Fig. 1. Generation and validation of ferritin binding nanobodies for magnet stimulation.

Fig. 1.

Serial dilutions of nanobodies or BSA (100ul) were incubated on plates coated with human spleen ferritin (1ug/ml) and binding quantified by ELISA after incubation with anti-HA-HRP antibody. A. Quantification of anti-ferritin nanobodies from CDR3 groups 6 and 26 binding to human spleen ferritin. B. Oscillating magnetic field treatment (465kHz, 30mT) significantly increases calcium-dependent SEAP release from 293T cells transfected with Nb-GFP-TRPV1Ca2+, Nb-Ft-2-TRPV1Ca2+ and Nb-Ft-14-TRPV1Ca2+ and GFP-mFerritin. Data analyzed by two-tailed, unpaired t-test with Welch’s correction.
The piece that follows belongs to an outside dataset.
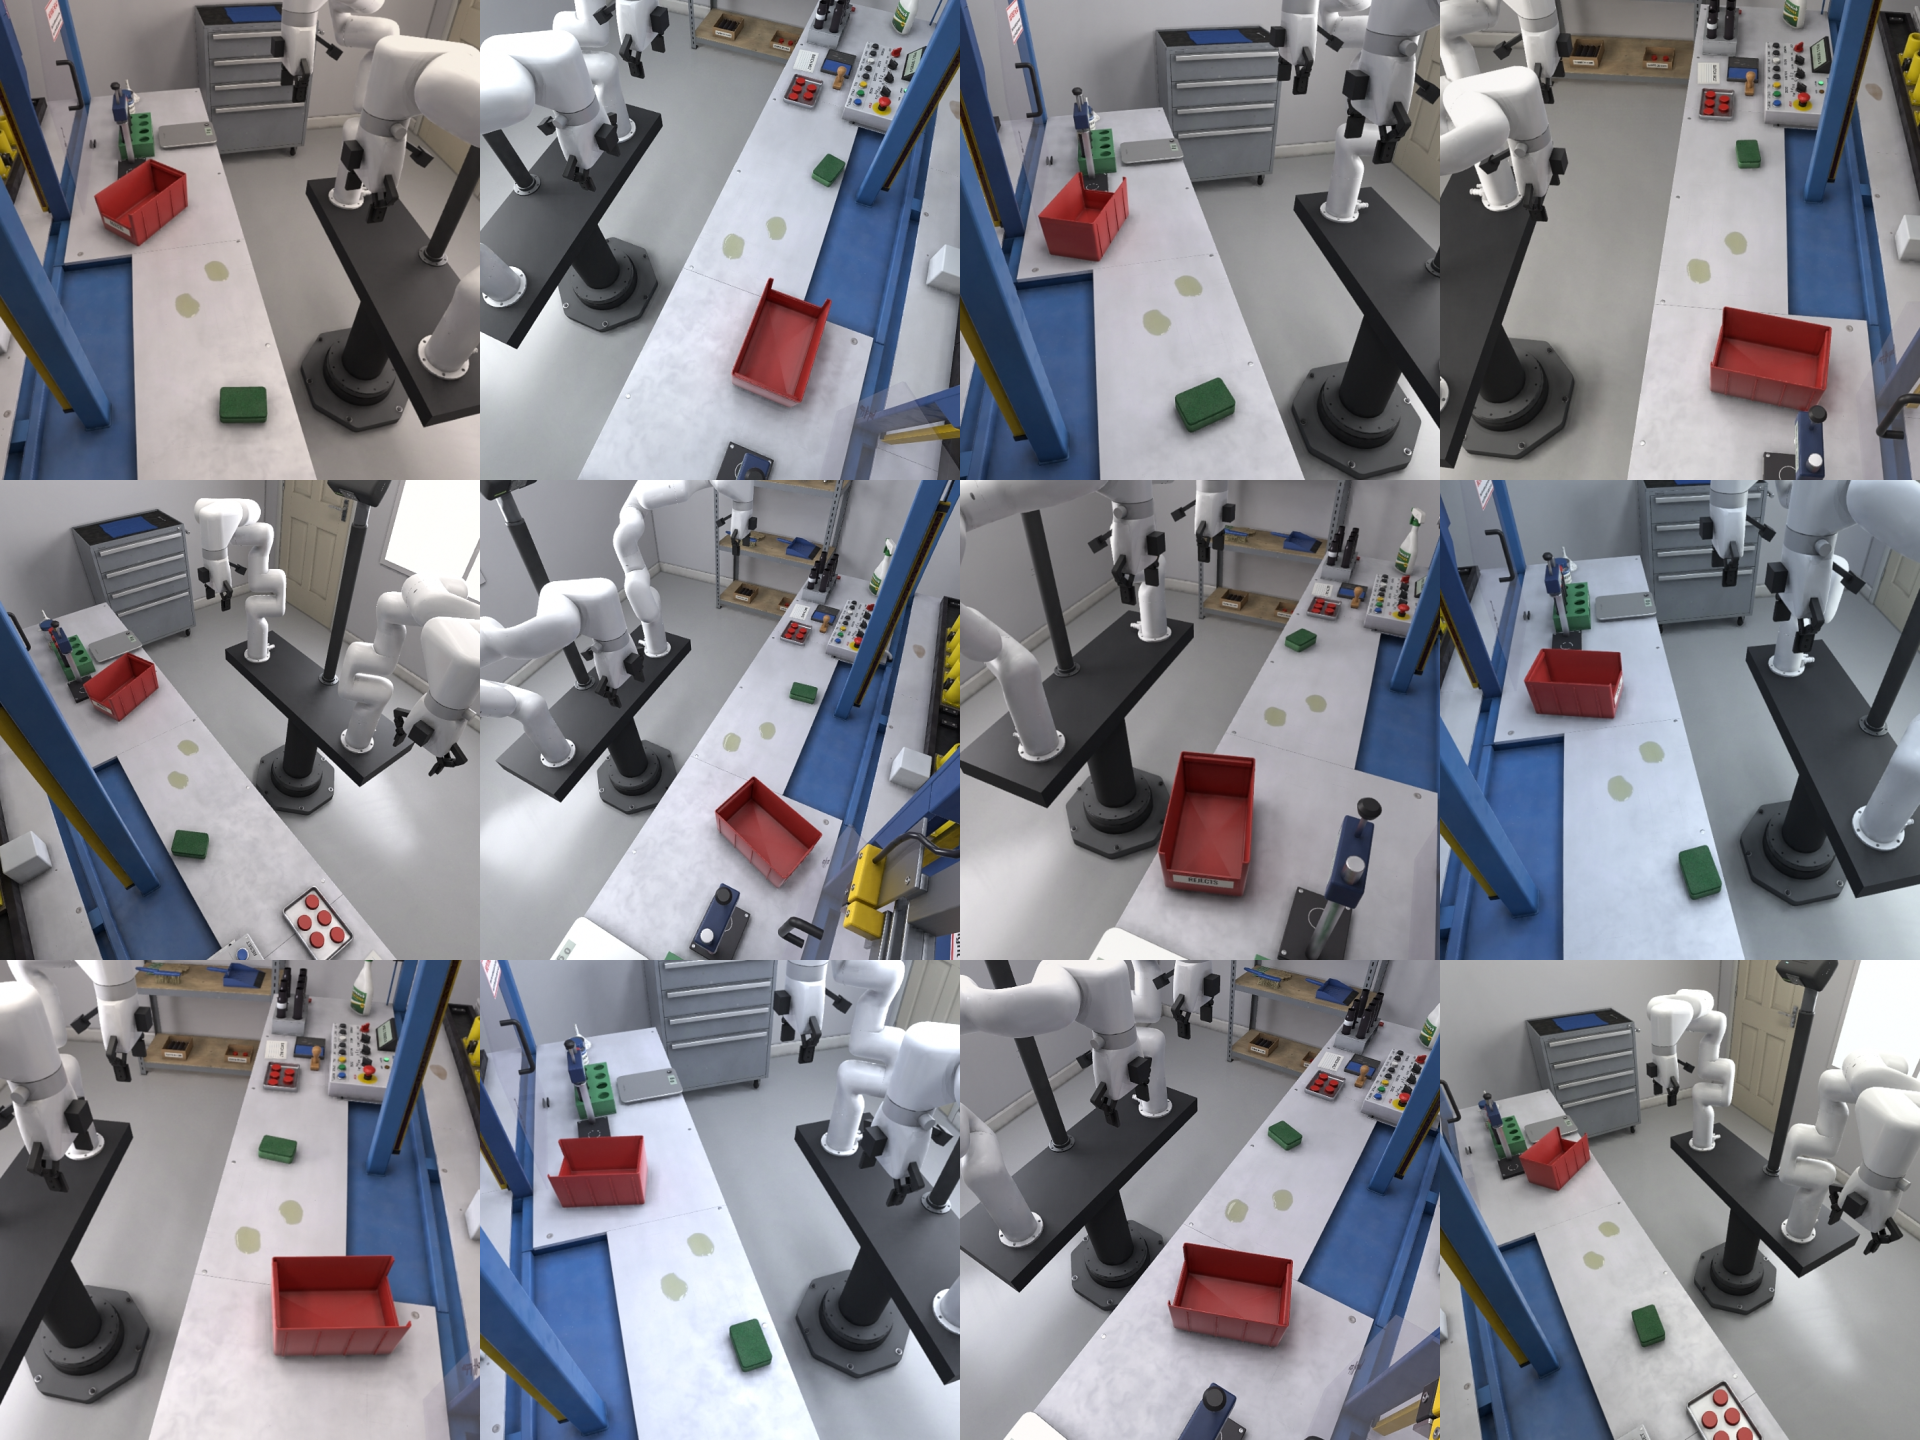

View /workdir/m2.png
Nb-GFP-TRPV1Ca2+, basal vs. RF * p = 0.04, n = 8 & 8; Nb-Ft-2-TRPV1Ca2+, basal vs. RF * p = 0.02, n = 7 & 8; Nb-Ft-14-TRPV1Ca2+, basal vs. RF * p = 0.04, n = 7 & 8. C. Normalized Fluo-4 fluorescence (ΔF/F0) in Neuro2A cells expressing Nb-Ft-2-TRPV1Ca2+ with (786 cells) or without (1659 cells) magnet treatment. Data were analyzed by two-way ANOVA with Tukey’s multiple comparison test, **** p < 0.0001. D. Cumulative change in ΔF/F0 of Neuro2A cells expressing Nb-Ft-2-TRPV1Ca2+ with (786 cells) or without (1659 cells) magnet treatment. Data were analyzed by Mann Whitney U test **** p < 0.0001. E. Changes in RCaMP fluorescence normalized to baseline fluorescence (ΔF/F0) with magnet treatment of HEK-293T cells expressing RCaMP alone (54 cells), TRPV1Ca2+ (107 cells) or Nb-Ft-2-TRPV1Ca2+ (101 cells). Error bars represent mean +/−SEM. F. Cumulative change in ΔF/F0 with magnet treatment of HEK-293T cells expressing RCaMP alone (54 cells), TRPV1Ca2+ (107 cells) or Nb-Ft-2-TRPV1Ca2+ (101 cells). AUC was calculated for the period of magnet exposure between 48–180 seconds (after focus adjustment) and analyzed by ordinary one-way ANOVA with Tukey’s multiple comparison test, **** p < 0.0001. Data are shown as mean ± SD.